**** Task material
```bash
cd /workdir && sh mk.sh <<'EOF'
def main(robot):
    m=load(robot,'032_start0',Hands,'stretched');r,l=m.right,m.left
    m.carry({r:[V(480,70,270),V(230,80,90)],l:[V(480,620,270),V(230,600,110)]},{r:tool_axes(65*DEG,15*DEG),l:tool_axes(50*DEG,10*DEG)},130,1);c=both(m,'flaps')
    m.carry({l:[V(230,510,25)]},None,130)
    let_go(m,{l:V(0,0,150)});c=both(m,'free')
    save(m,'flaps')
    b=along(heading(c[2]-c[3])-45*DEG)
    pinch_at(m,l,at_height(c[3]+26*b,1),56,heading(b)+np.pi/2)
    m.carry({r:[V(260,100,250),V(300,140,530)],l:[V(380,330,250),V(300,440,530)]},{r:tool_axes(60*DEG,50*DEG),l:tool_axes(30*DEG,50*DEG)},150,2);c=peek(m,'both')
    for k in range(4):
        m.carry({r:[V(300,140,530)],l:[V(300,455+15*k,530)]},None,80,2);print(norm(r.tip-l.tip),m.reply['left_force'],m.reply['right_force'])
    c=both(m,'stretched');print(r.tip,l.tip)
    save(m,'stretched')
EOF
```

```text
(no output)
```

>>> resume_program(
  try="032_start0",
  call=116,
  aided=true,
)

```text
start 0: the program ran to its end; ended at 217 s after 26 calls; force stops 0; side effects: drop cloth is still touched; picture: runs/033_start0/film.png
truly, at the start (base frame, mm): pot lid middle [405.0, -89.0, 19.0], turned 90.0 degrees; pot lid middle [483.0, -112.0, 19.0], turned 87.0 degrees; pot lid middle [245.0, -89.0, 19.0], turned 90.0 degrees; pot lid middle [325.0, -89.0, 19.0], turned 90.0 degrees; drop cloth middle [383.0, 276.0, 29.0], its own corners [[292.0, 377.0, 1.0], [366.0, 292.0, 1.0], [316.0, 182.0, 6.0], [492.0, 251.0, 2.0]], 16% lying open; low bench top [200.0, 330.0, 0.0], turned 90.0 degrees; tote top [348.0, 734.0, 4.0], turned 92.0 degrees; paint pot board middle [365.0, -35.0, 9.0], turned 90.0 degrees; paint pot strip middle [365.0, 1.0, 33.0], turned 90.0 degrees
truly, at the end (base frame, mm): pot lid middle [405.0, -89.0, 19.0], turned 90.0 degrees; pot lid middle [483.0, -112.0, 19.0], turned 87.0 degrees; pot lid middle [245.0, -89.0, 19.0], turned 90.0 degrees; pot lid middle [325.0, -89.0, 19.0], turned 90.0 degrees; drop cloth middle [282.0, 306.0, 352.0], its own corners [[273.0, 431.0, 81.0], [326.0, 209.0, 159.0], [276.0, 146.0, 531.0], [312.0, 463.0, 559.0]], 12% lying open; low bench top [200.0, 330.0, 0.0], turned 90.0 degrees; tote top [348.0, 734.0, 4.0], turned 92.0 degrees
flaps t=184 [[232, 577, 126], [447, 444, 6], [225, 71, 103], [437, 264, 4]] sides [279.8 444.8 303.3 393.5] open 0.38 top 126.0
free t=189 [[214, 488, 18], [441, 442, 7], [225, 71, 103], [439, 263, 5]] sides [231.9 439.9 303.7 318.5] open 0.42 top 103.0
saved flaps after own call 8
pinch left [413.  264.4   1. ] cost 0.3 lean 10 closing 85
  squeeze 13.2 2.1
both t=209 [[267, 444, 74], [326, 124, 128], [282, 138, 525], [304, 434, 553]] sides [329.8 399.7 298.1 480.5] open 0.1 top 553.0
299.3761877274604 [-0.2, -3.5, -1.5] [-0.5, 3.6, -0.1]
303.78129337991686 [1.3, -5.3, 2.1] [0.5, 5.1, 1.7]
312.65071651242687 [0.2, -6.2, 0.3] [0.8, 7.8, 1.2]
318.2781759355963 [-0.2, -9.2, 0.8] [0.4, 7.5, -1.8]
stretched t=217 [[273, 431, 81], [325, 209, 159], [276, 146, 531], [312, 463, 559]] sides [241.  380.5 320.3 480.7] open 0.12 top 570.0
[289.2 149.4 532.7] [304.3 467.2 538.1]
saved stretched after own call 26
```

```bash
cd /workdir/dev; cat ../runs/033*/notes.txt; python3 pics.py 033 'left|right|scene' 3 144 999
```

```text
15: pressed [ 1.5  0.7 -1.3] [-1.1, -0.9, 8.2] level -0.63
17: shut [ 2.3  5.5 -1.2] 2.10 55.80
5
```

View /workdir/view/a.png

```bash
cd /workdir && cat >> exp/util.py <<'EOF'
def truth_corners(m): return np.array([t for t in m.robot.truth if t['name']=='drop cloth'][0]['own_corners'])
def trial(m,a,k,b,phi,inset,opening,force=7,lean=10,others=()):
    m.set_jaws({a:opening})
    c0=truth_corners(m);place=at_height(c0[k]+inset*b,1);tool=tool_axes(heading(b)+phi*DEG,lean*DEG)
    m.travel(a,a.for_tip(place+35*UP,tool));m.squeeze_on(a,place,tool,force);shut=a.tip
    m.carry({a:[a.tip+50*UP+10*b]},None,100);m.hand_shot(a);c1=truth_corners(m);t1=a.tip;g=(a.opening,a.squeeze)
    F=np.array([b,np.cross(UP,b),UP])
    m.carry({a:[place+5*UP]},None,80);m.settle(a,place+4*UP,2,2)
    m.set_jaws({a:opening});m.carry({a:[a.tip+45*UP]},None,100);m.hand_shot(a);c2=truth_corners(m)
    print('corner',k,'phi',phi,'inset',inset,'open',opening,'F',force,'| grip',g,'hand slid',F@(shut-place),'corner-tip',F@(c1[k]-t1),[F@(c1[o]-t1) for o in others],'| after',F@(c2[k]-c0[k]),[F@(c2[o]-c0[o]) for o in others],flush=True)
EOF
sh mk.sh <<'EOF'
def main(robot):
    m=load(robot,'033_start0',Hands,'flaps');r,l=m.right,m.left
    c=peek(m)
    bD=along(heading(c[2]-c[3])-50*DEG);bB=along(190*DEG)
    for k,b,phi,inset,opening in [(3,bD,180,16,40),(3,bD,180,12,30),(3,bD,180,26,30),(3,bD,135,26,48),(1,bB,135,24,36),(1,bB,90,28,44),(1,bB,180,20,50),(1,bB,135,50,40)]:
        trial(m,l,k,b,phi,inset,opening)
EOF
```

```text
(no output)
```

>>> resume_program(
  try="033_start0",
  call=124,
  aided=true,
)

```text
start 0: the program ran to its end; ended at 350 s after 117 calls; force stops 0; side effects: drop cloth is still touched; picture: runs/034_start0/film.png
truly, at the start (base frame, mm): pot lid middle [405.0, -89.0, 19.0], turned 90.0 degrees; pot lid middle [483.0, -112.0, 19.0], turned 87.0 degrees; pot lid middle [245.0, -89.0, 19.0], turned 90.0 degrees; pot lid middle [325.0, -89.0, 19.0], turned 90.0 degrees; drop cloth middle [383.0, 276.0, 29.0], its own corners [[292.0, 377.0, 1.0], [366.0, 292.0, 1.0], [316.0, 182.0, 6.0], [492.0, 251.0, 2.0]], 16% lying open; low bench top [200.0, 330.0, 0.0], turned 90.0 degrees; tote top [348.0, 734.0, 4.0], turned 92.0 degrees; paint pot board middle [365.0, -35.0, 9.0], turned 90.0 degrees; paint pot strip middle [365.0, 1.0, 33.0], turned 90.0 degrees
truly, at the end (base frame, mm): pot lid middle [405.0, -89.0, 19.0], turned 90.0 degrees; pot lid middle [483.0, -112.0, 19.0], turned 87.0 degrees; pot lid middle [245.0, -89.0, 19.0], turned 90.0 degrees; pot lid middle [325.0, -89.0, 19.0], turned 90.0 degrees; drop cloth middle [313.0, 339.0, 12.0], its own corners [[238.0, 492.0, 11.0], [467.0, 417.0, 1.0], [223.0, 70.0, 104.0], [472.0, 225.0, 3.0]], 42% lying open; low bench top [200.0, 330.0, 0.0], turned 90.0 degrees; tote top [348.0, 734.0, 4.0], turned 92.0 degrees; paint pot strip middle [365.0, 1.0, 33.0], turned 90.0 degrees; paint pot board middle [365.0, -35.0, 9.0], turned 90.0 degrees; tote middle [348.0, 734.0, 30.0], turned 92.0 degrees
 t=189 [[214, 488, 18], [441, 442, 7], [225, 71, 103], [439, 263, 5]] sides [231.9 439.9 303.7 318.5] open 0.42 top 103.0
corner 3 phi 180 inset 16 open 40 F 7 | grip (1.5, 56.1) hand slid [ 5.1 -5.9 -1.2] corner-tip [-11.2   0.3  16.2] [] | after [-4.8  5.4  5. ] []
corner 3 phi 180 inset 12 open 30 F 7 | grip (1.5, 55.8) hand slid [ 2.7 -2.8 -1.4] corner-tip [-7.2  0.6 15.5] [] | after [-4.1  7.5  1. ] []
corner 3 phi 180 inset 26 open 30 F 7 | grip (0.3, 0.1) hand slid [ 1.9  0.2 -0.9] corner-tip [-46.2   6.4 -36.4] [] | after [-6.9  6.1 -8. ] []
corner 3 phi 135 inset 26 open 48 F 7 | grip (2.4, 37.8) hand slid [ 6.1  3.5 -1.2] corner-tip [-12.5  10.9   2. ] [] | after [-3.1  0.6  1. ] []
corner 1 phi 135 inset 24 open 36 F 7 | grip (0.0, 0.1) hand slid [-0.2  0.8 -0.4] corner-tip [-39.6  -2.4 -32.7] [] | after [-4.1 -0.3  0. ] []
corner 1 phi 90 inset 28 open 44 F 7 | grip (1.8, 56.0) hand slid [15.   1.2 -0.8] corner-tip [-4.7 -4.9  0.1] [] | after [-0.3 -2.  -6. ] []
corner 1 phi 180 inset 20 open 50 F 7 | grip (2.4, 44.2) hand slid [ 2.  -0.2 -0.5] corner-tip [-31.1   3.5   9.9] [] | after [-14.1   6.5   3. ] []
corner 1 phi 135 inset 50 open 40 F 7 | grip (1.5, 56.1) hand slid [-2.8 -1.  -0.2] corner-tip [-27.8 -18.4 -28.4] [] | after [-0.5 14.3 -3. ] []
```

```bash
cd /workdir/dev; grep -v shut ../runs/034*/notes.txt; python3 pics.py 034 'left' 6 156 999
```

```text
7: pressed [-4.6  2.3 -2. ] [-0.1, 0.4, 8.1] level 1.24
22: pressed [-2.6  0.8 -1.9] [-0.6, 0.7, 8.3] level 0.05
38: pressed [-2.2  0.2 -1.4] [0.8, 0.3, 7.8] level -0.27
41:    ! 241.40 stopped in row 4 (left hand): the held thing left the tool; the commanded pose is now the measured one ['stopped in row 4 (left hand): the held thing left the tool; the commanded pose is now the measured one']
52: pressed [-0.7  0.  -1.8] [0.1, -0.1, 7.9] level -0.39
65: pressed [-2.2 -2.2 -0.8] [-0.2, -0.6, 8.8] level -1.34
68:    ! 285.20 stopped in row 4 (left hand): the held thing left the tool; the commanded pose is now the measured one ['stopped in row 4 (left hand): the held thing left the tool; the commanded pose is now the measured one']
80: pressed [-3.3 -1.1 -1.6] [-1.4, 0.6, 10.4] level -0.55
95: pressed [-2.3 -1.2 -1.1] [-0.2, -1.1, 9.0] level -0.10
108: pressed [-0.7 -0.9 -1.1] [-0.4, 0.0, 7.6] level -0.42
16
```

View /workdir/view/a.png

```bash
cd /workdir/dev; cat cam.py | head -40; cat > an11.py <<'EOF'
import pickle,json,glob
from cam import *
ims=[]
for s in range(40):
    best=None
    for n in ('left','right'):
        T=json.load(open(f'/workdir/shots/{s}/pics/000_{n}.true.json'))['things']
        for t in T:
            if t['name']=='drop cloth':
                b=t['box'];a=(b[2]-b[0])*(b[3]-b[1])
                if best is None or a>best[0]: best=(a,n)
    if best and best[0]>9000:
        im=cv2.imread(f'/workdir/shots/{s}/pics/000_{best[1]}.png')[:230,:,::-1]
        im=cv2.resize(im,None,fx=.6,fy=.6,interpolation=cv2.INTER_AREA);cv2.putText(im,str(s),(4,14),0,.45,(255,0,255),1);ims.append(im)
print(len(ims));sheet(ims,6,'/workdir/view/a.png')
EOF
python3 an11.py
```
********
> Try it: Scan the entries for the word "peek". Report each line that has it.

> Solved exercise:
    m.carry({r:[V(260,100,250),V(300,140,530)],l:[V(380,330,250),V(300,440,530)]},{r:tool_axes(60*DEG,50*DEG),l:tool_axes(30*DEG,50*DEG)},150,2);c=peek(m,'both')
    c=peek(m)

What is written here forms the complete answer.